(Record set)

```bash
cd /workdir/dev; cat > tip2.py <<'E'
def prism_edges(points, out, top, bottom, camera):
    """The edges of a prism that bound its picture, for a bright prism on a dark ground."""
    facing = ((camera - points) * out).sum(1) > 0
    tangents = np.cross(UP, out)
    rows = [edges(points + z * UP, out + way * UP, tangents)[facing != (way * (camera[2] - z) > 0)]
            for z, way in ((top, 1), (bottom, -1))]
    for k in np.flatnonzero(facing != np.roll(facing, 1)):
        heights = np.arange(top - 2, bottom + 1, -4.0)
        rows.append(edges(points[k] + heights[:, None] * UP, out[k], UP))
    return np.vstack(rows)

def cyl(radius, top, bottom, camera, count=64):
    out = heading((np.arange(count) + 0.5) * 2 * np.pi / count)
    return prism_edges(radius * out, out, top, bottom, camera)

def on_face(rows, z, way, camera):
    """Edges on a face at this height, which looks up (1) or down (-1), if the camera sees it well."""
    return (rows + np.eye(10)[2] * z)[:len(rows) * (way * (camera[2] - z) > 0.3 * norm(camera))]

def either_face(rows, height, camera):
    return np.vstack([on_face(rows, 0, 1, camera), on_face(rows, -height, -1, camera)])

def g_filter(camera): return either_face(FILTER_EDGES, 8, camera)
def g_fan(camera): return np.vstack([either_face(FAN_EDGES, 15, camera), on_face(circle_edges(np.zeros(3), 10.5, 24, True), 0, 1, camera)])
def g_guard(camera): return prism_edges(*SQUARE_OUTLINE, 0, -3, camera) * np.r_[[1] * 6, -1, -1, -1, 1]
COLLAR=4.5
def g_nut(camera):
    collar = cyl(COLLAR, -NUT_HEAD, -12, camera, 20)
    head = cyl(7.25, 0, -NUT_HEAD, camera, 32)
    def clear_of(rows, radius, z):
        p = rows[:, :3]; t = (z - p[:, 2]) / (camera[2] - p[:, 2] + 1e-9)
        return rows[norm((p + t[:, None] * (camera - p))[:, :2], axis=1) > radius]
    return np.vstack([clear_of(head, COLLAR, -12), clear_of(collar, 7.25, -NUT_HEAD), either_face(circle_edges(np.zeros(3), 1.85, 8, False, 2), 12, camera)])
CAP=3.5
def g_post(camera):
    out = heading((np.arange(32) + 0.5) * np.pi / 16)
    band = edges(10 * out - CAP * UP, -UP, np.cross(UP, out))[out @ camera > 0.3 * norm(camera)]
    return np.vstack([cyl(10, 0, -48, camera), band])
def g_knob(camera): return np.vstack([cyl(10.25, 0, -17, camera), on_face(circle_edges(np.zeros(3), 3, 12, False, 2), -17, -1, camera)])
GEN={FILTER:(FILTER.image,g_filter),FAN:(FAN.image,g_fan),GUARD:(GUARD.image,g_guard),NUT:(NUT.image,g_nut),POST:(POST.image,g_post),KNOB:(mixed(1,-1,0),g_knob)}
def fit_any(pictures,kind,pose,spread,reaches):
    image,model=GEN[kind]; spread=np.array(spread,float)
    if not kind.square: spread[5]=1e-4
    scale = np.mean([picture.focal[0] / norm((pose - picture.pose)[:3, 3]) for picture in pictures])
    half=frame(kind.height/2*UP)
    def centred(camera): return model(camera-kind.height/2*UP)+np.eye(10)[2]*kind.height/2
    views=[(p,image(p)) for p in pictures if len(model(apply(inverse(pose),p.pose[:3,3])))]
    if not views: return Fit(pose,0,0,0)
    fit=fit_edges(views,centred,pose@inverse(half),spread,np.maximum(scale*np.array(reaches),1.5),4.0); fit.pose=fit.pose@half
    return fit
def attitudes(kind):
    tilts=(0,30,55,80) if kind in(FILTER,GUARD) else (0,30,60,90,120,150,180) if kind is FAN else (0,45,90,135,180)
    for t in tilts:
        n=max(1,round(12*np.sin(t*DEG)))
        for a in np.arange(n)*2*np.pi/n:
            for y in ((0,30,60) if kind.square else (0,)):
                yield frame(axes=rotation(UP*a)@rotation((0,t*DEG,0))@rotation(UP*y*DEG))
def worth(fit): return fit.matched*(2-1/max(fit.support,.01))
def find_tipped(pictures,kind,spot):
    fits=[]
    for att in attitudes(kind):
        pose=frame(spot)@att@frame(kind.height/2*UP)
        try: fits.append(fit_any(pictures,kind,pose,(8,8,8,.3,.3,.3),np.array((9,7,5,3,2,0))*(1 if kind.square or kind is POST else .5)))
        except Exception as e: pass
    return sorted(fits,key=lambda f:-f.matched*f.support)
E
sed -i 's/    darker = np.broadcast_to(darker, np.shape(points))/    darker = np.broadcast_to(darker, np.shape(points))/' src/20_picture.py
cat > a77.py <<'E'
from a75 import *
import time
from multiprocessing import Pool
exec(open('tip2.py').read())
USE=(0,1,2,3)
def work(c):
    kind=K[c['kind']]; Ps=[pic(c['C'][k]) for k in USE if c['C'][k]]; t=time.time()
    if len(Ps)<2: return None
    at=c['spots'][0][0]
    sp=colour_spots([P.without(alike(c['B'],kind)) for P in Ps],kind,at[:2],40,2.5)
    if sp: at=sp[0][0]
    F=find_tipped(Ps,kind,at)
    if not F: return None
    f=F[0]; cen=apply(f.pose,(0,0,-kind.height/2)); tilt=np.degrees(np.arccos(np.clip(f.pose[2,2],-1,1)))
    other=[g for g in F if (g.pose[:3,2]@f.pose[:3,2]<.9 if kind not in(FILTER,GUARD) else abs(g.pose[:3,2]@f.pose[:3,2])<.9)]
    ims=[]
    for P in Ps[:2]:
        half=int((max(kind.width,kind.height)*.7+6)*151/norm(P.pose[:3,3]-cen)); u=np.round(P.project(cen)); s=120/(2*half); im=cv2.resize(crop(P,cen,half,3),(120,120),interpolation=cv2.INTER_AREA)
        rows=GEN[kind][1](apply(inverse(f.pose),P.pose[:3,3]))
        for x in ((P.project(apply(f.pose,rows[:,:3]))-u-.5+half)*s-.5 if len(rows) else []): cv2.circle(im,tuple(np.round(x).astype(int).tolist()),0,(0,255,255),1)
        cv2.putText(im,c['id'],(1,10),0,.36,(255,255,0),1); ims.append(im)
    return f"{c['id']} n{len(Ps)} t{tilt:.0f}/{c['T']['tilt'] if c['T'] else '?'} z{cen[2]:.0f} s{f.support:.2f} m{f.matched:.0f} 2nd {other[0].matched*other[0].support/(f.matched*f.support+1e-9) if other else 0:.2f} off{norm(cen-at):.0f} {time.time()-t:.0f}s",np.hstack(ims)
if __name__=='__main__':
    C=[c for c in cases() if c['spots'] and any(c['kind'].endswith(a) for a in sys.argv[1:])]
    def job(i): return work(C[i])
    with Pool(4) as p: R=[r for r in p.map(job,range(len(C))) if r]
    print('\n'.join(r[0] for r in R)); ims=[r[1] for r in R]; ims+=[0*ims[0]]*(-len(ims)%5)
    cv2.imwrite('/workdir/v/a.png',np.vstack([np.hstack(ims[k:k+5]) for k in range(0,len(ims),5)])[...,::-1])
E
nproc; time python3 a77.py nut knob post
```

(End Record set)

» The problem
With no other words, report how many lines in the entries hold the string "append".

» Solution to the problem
3